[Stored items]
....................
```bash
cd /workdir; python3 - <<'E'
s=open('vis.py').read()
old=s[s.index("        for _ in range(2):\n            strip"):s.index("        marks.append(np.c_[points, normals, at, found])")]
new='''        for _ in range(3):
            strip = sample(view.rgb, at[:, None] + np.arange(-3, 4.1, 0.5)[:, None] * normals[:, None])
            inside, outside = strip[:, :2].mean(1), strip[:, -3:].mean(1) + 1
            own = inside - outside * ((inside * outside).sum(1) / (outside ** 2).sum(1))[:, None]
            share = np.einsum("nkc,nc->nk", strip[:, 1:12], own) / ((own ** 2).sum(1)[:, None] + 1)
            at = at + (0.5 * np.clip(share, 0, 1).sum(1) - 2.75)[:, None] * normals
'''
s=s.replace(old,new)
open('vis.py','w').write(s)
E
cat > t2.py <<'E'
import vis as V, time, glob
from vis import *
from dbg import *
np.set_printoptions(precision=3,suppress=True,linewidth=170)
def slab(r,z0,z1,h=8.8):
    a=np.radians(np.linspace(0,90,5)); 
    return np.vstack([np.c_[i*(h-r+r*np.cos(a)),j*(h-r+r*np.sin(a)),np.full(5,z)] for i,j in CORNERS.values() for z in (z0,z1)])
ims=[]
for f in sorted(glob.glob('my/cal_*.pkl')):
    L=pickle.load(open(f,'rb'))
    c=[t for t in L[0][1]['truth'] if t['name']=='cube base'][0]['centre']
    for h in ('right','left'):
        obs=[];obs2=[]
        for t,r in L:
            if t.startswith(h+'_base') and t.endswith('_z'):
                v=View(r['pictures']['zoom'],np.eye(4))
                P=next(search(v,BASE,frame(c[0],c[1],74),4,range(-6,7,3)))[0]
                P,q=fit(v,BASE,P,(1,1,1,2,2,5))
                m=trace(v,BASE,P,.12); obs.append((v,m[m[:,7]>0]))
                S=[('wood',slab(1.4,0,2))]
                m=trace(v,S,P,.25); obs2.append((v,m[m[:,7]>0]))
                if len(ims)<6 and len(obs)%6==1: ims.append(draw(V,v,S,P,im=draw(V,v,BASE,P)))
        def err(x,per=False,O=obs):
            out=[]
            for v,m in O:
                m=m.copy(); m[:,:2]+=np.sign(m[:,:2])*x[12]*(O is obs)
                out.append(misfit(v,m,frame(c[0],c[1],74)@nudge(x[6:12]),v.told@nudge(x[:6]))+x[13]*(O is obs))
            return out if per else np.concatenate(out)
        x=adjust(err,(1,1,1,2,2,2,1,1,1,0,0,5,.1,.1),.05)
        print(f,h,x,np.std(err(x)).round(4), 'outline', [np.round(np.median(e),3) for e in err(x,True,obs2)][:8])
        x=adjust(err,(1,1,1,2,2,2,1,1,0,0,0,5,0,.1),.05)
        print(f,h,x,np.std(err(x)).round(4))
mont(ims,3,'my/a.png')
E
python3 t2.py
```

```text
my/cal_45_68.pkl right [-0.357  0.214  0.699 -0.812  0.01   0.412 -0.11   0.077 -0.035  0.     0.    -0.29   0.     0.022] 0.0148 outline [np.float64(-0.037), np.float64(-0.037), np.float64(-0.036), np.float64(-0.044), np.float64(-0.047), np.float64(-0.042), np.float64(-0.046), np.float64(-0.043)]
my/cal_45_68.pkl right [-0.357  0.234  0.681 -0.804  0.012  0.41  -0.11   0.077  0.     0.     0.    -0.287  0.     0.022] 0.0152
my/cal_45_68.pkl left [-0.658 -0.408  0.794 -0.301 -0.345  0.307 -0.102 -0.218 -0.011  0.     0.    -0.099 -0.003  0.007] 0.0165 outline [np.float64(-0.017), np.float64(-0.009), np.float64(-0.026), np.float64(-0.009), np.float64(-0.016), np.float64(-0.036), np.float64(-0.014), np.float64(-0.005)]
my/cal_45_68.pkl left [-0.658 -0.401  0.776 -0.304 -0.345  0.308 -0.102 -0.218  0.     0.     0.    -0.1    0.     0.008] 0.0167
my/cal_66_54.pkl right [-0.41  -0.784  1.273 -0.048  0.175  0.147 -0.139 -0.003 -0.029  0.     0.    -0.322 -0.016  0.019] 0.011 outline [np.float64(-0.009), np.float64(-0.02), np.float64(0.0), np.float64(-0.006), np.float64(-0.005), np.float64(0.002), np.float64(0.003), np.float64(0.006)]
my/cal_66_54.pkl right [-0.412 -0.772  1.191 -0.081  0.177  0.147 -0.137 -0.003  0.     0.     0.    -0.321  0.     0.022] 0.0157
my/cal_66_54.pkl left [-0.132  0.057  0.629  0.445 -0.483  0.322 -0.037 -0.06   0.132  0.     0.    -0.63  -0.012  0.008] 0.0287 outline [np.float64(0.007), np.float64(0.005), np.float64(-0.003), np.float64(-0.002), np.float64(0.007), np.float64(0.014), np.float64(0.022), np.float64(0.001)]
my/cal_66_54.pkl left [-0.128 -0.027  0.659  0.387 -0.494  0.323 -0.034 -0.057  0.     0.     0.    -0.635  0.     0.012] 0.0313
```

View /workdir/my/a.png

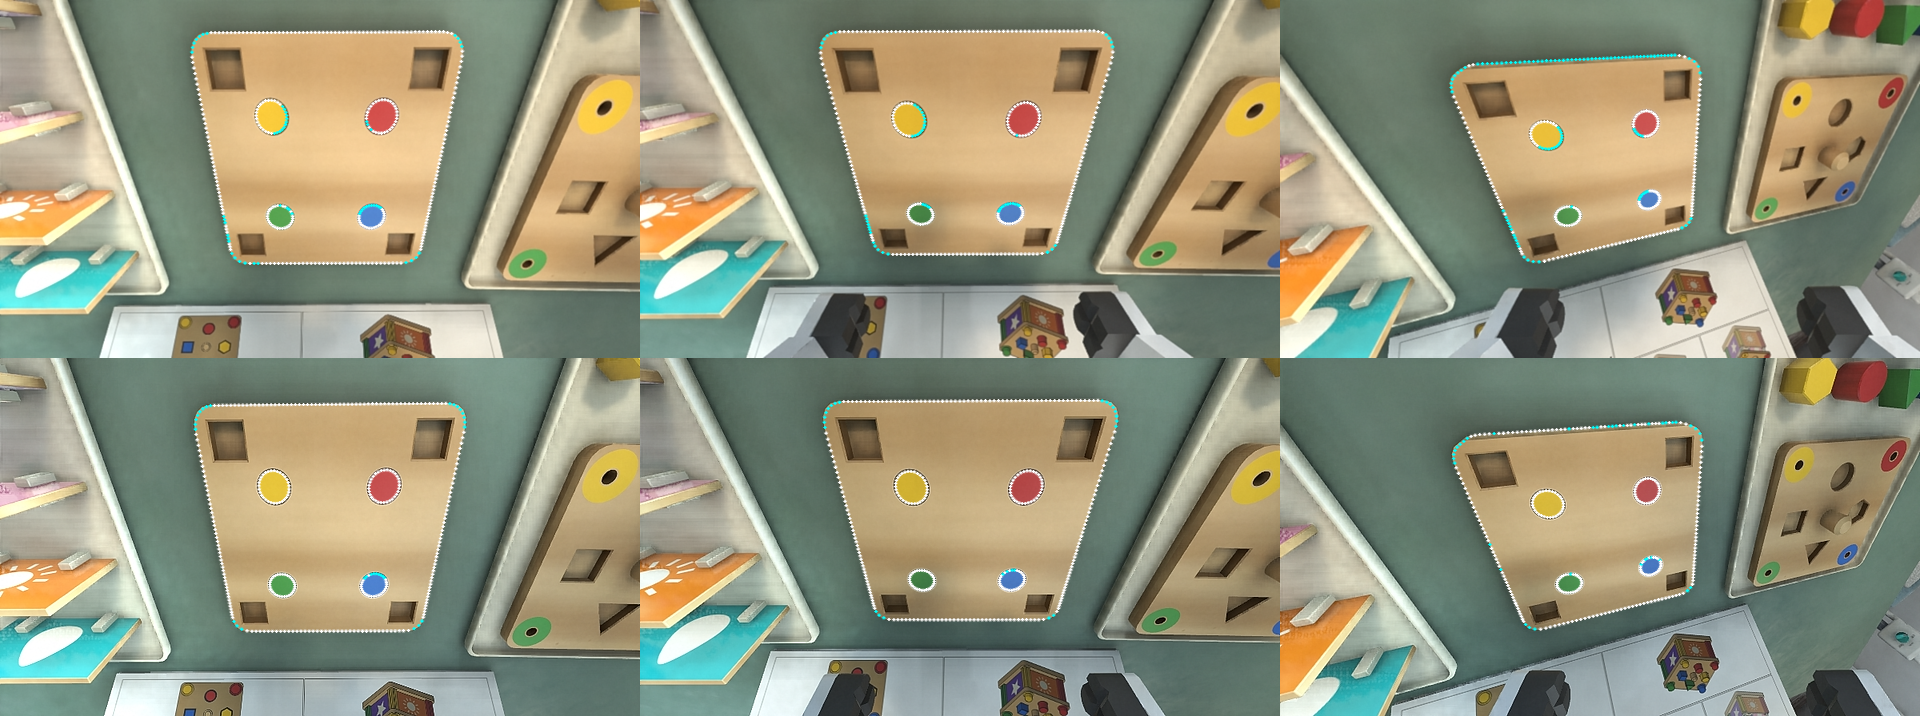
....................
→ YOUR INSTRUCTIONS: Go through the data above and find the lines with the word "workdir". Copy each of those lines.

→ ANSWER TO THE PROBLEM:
cd /workdir; python3 - <<'E'
View /workdir/my/a.png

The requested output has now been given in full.